That the rooms in China are occupied, and those in Romania empty, suggests the global movement of populations in search of work. The absence of inhabitants from the households they have constructed is a striking feature of the biennial, and prompts reflection on the various forms of—and reasons for—the displacement of people from their native lands. At Ark Kültür, Mahmoud Khaled’s Proposal for a House Museum of an Unknown Crying Man (2017) portrays a man exiled from his own society though the new home he has created. The installation imagines that the eponymous “crying man”—one of 52 Egyptians charged with “contempt of religion” and “debauchery” for attending a 2001 party at a gay nightclub in Cairo—has taken refuge in Istanbul, and installs him in an elegant European townhouse through which echoes Jacques Brel’s Ne me quitte pas (1959). The artist collective Yoğunluk, in their site-specific installation The House (2017), also use absence and song to comment on the persecution of minorities, in this case the Greek Orthodox community forced out of Istanbul by religious intolerance and the confiscation of its properties.

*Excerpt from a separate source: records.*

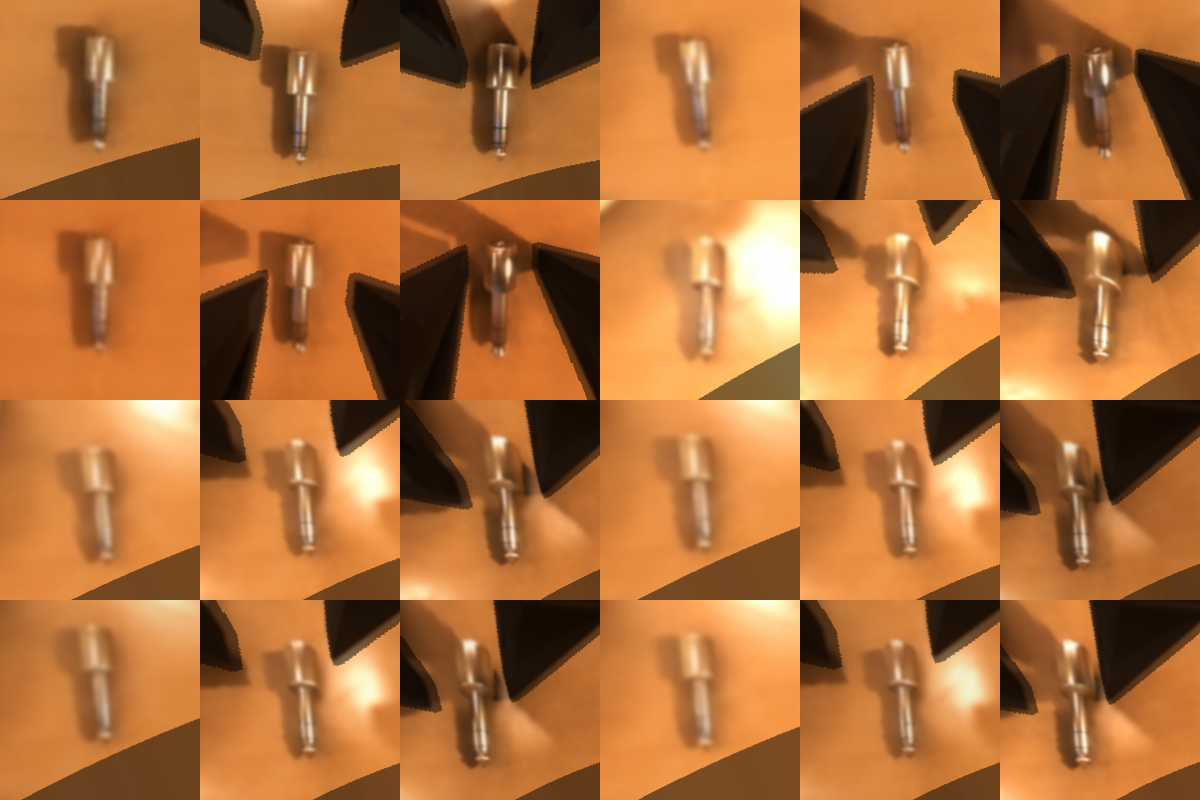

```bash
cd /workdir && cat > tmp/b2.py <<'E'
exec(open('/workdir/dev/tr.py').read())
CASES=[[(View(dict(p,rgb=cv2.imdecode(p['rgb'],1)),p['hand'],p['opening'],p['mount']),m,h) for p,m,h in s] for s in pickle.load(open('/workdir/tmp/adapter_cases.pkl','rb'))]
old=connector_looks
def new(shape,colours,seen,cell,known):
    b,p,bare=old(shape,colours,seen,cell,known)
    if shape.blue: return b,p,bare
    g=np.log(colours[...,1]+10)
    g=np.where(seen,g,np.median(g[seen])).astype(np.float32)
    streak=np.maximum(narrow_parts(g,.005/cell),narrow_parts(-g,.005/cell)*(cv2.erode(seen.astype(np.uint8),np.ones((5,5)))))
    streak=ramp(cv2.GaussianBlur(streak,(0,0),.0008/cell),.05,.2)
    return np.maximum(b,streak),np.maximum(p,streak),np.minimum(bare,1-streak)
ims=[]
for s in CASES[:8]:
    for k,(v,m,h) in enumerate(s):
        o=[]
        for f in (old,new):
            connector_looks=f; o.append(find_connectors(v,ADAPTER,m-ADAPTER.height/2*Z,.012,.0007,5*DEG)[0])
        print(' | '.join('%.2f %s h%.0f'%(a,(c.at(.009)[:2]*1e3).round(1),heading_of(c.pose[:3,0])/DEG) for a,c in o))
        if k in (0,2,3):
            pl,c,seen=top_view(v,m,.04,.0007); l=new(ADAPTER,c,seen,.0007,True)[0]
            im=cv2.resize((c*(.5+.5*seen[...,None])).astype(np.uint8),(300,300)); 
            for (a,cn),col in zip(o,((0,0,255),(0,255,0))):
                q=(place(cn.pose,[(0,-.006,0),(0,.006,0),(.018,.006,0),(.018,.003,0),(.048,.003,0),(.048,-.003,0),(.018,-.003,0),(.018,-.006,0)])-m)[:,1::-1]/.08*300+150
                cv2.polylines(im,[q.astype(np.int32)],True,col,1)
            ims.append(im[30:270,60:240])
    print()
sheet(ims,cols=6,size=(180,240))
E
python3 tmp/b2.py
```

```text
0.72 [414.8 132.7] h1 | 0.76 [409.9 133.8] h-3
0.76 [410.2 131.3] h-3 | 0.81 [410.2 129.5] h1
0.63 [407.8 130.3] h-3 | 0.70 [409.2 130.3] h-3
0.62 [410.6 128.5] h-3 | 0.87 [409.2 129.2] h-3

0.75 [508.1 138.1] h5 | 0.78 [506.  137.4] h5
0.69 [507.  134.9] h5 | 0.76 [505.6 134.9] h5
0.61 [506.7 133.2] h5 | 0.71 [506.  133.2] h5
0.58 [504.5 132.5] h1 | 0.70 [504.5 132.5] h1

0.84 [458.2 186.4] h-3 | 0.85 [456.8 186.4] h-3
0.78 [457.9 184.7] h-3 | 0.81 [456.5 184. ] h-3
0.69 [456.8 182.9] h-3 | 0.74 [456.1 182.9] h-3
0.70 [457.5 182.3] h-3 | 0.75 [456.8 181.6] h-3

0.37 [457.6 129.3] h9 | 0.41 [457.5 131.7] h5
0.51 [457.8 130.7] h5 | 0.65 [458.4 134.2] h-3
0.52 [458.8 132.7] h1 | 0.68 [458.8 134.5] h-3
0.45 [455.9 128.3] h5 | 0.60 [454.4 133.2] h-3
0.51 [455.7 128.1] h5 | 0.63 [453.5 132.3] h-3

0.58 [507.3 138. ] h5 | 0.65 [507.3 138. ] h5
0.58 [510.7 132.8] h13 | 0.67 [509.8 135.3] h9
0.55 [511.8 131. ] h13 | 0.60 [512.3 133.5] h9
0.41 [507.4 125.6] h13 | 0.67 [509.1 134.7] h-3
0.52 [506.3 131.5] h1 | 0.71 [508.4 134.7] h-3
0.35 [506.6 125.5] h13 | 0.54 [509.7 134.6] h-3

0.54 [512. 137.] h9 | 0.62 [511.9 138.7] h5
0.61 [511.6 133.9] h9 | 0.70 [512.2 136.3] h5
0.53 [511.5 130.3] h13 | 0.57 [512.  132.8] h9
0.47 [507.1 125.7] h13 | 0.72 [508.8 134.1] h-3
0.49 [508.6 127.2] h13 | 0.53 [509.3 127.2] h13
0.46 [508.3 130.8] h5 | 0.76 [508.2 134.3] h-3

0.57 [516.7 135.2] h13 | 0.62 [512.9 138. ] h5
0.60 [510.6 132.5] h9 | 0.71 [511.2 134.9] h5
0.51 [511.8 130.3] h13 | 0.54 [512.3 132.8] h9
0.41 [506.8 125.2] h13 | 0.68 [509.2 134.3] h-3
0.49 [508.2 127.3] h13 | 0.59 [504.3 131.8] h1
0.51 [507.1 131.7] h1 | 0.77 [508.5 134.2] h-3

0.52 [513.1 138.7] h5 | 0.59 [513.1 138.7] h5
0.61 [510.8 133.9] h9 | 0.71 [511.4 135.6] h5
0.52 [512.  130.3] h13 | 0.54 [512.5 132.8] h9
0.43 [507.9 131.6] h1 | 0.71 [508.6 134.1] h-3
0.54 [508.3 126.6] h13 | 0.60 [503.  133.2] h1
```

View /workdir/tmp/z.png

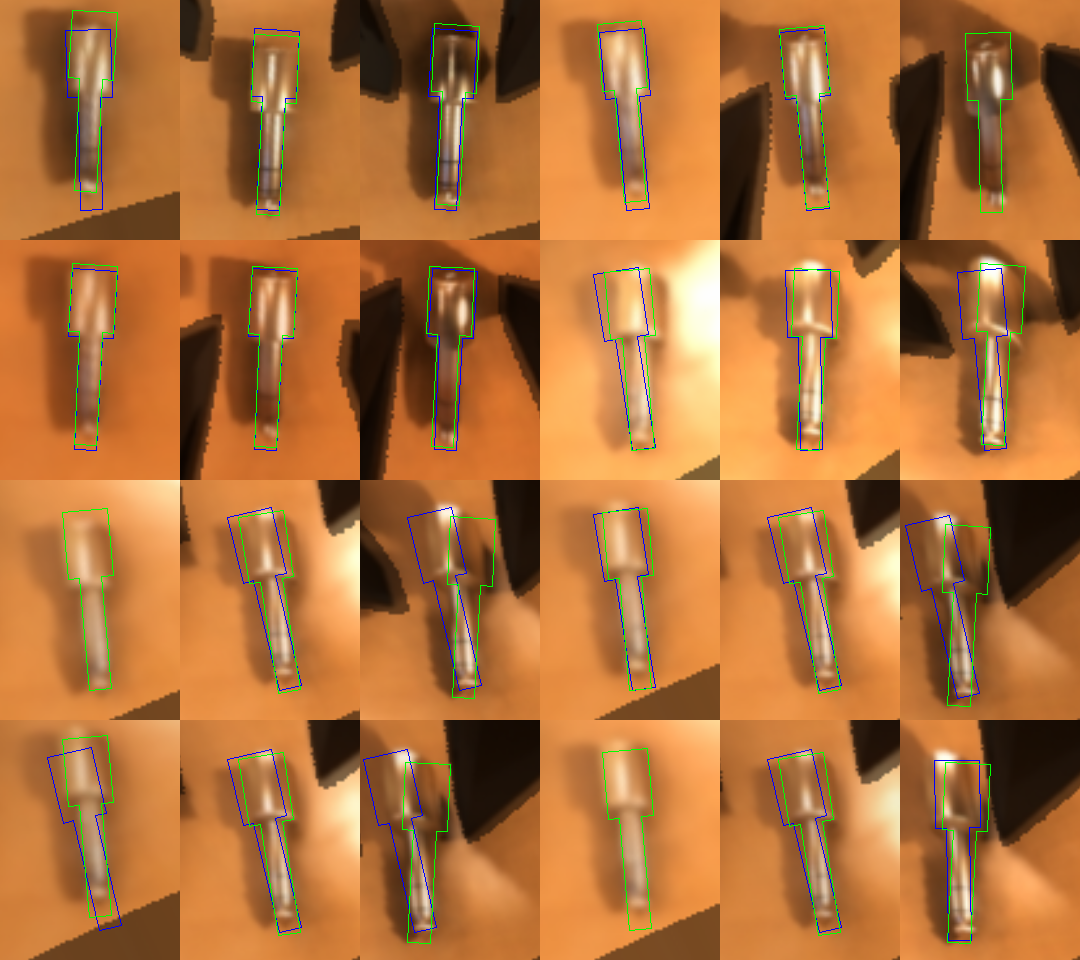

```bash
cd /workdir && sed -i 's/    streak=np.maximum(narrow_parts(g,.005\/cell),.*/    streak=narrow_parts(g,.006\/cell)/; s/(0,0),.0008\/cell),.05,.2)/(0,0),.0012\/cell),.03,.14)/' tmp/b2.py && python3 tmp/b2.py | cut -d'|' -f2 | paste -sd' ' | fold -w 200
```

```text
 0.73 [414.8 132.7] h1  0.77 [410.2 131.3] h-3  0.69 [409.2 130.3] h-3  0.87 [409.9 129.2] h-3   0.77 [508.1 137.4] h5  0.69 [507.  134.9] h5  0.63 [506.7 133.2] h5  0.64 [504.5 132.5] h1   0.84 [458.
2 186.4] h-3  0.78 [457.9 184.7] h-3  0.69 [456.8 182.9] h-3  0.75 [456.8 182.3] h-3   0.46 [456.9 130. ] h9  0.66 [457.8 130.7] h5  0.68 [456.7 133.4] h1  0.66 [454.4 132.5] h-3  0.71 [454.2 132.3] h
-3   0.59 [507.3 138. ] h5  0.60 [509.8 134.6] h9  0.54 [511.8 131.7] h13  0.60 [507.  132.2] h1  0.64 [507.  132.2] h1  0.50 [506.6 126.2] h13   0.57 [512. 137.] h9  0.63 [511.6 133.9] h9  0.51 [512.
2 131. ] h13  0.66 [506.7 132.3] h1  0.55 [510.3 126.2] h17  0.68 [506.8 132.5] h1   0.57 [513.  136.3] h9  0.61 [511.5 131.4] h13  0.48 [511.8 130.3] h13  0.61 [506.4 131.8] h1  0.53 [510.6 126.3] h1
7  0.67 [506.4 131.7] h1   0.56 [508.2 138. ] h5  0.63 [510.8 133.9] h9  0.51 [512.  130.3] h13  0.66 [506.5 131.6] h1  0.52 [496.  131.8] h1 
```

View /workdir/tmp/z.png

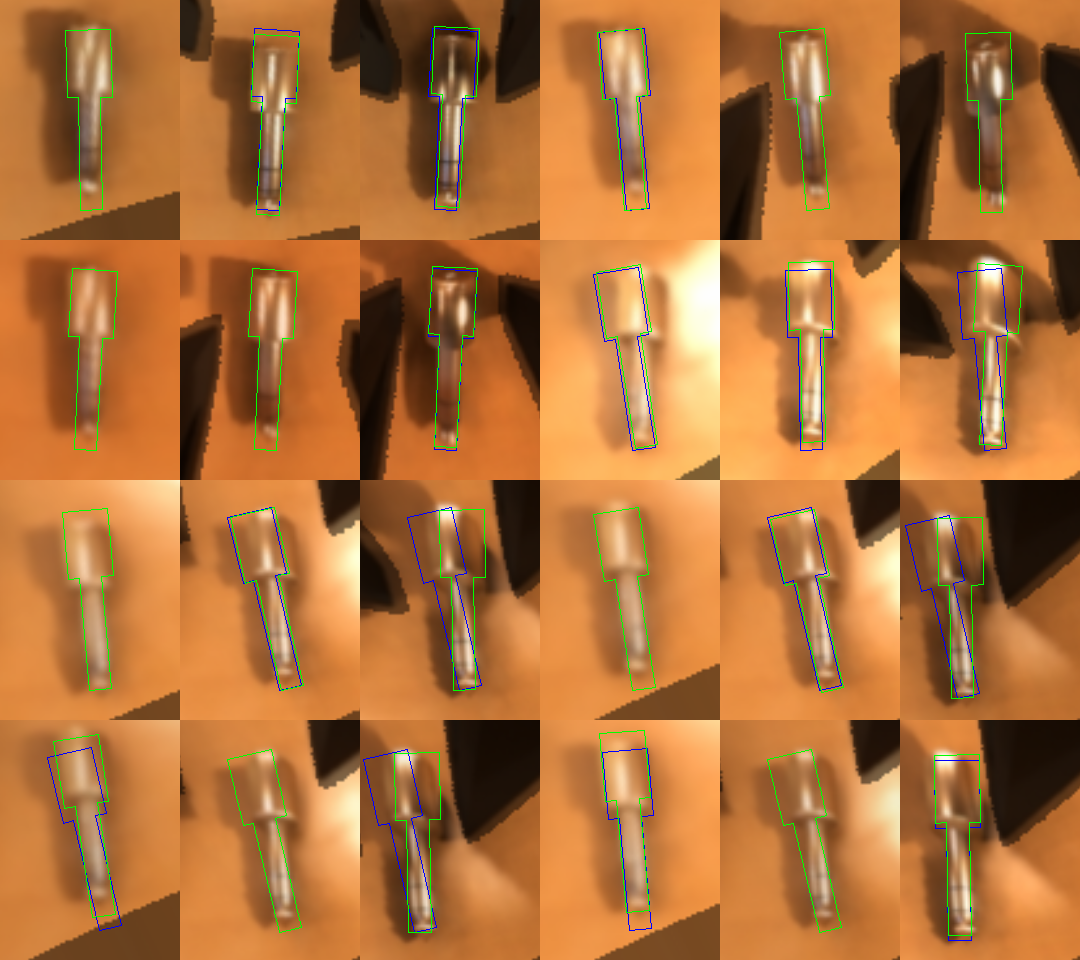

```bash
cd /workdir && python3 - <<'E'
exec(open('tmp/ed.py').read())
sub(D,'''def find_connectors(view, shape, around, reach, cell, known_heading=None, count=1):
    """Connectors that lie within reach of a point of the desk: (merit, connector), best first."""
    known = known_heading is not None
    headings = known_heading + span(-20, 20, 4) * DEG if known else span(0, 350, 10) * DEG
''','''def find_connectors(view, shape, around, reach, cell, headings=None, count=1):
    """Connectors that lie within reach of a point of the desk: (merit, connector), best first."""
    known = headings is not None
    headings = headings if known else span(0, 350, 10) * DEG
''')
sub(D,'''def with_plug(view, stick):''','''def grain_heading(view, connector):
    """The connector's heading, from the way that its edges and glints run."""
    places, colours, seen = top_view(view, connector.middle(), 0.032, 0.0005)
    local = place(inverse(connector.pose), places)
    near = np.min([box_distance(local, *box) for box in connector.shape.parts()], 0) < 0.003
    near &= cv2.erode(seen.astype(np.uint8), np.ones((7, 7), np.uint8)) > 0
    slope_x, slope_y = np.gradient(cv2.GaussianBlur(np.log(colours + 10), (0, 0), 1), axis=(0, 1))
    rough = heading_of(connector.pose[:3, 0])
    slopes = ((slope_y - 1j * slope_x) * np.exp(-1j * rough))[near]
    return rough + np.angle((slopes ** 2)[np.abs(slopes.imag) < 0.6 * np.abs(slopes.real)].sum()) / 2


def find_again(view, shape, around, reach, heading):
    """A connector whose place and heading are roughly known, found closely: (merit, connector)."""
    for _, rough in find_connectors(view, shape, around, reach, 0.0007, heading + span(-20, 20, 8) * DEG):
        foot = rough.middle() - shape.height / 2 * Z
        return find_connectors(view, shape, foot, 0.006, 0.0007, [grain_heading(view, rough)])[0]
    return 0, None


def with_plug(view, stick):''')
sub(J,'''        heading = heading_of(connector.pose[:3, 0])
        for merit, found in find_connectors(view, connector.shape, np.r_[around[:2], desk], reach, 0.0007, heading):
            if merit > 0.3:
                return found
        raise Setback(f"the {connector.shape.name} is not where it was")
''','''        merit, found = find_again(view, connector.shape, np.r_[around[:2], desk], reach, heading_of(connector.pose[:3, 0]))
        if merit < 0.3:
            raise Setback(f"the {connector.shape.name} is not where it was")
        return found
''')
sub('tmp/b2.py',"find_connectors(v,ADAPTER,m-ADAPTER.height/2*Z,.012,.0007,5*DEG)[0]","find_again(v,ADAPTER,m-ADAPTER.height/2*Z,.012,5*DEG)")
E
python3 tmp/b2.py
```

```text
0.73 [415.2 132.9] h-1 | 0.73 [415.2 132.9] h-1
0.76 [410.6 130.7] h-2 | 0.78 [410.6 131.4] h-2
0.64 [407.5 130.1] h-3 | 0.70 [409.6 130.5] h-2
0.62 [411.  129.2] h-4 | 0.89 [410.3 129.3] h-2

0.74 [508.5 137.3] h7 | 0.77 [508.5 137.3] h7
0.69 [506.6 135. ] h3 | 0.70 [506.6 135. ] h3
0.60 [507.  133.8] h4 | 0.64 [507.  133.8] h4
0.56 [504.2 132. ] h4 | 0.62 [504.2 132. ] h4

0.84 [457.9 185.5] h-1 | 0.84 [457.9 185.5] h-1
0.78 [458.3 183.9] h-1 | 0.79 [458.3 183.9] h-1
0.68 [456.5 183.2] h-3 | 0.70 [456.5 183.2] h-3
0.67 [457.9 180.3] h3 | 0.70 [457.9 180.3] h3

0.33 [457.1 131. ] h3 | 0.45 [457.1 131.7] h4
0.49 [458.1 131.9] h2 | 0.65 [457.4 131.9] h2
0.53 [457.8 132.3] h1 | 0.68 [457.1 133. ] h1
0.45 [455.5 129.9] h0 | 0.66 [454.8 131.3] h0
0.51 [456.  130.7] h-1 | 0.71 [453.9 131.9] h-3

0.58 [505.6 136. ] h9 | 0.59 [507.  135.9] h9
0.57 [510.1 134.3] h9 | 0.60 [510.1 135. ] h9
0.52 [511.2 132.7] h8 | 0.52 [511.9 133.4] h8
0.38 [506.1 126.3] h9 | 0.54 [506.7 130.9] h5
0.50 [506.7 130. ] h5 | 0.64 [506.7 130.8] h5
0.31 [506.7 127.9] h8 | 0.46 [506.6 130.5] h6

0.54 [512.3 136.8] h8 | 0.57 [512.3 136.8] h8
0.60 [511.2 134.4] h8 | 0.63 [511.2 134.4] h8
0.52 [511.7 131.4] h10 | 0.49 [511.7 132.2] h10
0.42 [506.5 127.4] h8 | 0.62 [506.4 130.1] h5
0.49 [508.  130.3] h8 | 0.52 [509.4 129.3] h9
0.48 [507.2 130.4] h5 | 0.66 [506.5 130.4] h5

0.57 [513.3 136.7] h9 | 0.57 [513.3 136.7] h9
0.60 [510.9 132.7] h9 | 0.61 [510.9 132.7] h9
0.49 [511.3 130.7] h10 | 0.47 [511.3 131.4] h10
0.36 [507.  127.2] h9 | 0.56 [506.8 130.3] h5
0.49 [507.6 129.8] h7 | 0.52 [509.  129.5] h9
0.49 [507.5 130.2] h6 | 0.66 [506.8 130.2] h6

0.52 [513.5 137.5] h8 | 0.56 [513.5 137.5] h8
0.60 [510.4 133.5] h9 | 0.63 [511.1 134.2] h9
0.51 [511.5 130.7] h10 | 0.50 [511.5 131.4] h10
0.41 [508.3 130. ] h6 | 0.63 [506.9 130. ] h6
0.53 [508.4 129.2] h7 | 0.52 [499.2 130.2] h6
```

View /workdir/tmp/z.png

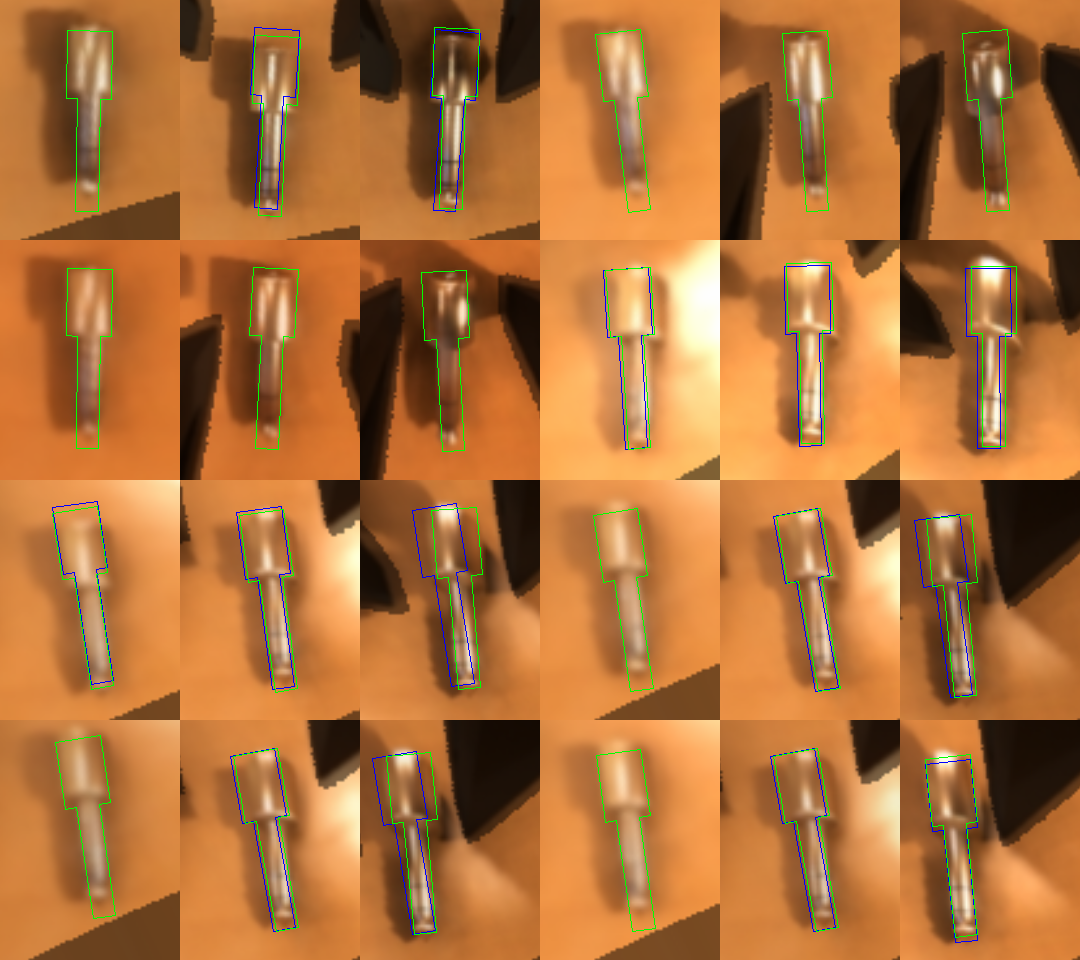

That displacement is felt most keenly in the historic Greek School’s closure and conversion into an exhibition space, where each artist is afforded an empty classroom. The unstable structures on which the idea of home is built are literalized by Pedro Gómez-Egaña’s Domain of Things (2017), which resembles a stage set for a one-act domestic psychodrama—dining table, bed, kitchen—awaiting its actors. These stage boards are crazed with cracks that, when seen from the mezzanine level, appear mysteriously and arbitrarily to widen. From ground level it is possible to peer into the dim tangle of steel scaffolding that supports the raised stage and see a man clambering around, pulling and pushing its movable sections together. The work reconciles personal memories of childhood (Gómez-Egaña grew up in a region of Colombia prone to earthquakes) with a Freudian vision of a conventional family home built on barely repressed energies. Elsewhere in the most impressive of the biennial’s venues, Jonah Freeman and Justin Lowe’s immersive, retro-futuristic installation Scenario in the Shade (2015–17) and Andrea Joyce Heimer’s narrative paintings of her fractious hometown use childhood memories to explore ideas around belonging and community.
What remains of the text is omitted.